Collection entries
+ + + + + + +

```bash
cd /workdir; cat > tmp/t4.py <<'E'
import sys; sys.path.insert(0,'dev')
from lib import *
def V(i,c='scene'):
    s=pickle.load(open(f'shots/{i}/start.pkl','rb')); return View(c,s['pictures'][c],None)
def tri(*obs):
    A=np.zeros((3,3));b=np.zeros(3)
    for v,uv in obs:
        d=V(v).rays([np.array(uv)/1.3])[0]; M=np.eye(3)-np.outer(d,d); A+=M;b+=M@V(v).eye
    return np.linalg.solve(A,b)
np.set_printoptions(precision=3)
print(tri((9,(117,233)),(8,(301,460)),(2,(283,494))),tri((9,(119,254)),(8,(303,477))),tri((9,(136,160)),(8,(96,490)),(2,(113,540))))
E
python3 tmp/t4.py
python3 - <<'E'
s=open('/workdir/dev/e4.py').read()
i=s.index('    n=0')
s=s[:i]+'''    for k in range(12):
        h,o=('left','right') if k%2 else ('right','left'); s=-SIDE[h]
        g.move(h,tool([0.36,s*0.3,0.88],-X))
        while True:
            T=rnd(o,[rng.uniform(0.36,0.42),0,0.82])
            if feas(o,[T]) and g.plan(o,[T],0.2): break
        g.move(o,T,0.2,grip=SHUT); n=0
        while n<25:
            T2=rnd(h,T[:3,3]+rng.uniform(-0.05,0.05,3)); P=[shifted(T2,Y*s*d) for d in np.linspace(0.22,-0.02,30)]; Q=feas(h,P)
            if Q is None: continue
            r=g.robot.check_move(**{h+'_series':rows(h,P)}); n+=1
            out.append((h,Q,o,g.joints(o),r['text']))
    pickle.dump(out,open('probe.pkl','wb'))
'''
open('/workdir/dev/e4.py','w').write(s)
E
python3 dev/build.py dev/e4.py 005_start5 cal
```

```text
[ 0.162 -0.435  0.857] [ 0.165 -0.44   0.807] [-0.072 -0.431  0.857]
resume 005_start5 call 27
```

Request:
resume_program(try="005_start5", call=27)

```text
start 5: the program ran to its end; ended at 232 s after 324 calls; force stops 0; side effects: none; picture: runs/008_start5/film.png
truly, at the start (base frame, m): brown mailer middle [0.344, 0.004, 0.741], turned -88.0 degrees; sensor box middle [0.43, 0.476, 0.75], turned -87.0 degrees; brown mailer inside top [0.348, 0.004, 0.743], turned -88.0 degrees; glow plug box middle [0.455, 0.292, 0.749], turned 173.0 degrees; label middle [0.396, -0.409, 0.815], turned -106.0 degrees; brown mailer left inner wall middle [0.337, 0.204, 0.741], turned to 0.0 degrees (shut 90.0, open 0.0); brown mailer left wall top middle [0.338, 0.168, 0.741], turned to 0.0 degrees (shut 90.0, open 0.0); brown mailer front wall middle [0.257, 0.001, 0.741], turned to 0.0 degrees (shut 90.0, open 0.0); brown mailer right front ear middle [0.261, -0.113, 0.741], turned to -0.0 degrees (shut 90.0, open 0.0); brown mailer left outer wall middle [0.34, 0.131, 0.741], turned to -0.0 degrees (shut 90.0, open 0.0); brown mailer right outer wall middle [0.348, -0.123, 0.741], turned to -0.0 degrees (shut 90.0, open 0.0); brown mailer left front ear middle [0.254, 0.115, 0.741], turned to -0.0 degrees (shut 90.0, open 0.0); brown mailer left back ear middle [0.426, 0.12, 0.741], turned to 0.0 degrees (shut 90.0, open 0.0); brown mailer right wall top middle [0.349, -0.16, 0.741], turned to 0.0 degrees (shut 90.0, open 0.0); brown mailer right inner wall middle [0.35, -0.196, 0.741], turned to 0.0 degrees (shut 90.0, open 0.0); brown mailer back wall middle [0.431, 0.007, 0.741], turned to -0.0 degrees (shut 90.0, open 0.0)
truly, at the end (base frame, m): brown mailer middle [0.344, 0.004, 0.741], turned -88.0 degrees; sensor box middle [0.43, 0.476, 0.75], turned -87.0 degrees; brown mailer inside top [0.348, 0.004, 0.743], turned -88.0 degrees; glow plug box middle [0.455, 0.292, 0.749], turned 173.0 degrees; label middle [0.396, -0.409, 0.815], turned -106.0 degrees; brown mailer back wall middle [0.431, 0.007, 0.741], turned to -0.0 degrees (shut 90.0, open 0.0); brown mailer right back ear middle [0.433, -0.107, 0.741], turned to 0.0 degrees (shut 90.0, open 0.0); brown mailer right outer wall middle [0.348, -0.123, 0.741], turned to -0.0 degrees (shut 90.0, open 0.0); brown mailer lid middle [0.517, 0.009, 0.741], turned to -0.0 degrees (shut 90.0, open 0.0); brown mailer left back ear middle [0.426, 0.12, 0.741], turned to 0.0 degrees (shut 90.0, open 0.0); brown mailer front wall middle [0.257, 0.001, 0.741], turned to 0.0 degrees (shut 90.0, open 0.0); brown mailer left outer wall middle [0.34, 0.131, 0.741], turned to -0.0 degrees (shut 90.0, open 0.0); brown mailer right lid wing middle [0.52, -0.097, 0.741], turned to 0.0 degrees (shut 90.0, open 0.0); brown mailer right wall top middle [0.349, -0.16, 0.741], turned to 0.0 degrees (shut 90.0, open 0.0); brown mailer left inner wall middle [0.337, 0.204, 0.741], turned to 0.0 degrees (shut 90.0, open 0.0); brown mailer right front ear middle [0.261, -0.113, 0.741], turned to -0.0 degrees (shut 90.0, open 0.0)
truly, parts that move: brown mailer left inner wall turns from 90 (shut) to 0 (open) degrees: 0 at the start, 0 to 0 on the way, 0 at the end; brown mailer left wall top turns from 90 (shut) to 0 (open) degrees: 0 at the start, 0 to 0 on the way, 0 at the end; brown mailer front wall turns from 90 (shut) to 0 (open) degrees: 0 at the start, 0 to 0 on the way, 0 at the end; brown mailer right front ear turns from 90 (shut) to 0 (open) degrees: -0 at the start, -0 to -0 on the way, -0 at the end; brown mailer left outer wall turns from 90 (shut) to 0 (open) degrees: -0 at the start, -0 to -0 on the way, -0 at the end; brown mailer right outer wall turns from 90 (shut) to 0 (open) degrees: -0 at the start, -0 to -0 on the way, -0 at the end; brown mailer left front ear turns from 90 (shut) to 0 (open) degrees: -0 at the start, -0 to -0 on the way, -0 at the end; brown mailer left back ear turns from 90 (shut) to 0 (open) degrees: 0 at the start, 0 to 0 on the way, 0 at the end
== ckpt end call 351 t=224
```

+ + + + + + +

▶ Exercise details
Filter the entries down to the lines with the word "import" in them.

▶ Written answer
import sys; sys.path.insert(0,'dev')
from lib import *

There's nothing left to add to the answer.